Hi Eva, I’m so glad you have been enjoying this recipe! If it didn’t rise at all I’m guessing that it was a bad packet of yeast. After step one was your bowl foamy/bubbly to indicate that the yeast was active?
To be honest, I don’t believe I checked which I will do from now on :-). Newbie mistake. It did rise somewhat but it took hours versus the normal 1 1/2 hours. On top of that it was bubbling along the way. It just wasn’t right and I agree with you Sally, I think it was a bad packet of yeast :-(. I ended up tossing it …scary it was…LOL. Thanks again.
I have been making homemade pizza for about 25 years. For a single pizza, I add about 11 ounces of unbleached flour, and about 1 ounce of white whole wheat flour. In addition to olive oil, I’ll add some honey.
The best trick to a flavorful dough is to place the dough in the refrigerator overnight. The yeast will consume all the sugar from the honey and really flavor the dough.
I have a few other tricks, but these will greater improve the quality and flavor of your pizza dough.
Your pizza crust recipe really works. It is very easy to make. We can now say goodbye to expensive delivery pizza. Making the pizza also provides good bonding moments with my children. Save money, safe family!

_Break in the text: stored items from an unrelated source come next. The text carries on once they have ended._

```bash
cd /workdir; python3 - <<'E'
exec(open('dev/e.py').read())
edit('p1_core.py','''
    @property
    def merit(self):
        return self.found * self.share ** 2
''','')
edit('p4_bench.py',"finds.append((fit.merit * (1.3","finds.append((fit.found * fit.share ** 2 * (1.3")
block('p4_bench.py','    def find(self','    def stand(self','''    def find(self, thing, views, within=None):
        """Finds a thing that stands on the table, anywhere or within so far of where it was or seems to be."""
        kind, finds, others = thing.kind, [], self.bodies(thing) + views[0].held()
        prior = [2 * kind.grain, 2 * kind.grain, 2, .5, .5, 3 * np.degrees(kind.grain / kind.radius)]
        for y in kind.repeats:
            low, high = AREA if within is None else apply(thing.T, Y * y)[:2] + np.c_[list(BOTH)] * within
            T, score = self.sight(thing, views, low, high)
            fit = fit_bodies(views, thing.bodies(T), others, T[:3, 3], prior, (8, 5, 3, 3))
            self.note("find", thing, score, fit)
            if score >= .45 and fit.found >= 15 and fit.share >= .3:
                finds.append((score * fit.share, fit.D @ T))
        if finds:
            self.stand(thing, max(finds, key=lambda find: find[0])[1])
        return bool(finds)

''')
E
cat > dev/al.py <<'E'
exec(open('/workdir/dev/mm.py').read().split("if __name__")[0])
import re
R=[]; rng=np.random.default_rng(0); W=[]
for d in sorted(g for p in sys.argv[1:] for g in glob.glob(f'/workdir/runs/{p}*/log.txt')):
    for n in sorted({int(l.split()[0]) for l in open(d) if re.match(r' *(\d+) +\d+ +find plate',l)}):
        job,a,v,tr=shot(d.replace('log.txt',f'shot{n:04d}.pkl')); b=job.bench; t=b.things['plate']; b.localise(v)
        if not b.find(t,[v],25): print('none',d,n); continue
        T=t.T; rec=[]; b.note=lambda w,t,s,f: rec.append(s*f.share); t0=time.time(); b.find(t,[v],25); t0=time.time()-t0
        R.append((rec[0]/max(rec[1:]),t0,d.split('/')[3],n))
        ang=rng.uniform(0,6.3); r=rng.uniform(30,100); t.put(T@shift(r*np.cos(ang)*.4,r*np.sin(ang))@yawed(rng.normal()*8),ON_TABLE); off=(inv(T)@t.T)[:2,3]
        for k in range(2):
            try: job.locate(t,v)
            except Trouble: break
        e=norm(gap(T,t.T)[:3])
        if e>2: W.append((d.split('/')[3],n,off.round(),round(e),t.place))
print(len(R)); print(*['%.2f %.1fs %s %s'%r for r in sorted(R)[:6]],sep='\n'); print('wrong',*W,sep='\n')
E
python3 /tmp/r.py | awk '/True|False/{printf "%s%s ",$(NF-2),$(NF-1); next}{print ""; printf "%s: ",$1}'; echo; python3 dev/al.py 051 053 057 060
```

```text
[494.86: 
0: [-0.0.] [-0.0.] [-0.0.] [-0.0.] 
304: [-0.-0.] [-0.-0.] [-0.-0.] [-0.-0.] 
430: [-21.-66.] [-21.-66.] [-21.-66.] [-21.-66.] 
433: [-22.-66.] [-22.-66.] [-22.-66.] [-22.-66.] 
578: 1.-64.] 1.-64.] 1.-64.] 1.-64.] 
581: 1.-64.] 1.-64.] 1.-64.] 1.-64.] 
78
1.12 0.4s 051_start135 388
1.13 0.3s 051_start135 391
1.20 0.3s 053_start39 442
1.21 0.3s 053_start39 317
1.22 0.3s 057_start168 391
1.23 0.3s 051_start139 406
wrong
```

My goodness, I’m such a pizza dough skeptic but I gave this a whirl using bread flour and the extra water. And this was sooo easy and the BEST recipe i have come across (as far as something turning out perfectly) in a long time! This is 100% going in my rotation. It was truly wonderful and my husband gobbled it up like he was straight outta San Quentin or something! Thank you for making this so easy to do.
Can’t wait to try this we do pizza & games every Friday! I love the extra details you provide about each ingredient, wondering if I can ask you to expand on the bit you mentioned about the flour. I grind my wheat for bread and have pretty much always substituted it in for white flour, accepting it would change the consistency of whatever I’m making just a bit. But your note about the difference in protein affecting the take up of water makes me think I could, perhaps, adjust the water according to the flour I’m using. Is there a rule of thumb for adjusting the liquid when subbing in whole wheat flour?
Hi Rachel! I don’t really have any rule of thumb, but if you’d like to make this into whole wheat dough, I have a whole wheat pizza crust you may enjoy.
What are your heating instructions for the frozen cooked pizza slices? I’d love to try that as an option for an easy made ahead meal.
I simply reheat frozen pizza slices in the oven!
I’ve got dough rising right now, using this recipe. This is the second time I’ve made it. Turned out perfect. I don’t have a stand mixer, I just mixed the dough by hand and still had great results.
The best pizza dough I have ever made at home, and I have tried quite a few! My family loved it and I enjoyed baking it.
Hi Mae, Since it’s not actually in the dough you can skip it. Your crust won’t have the exact same unique texture but it will still taste great!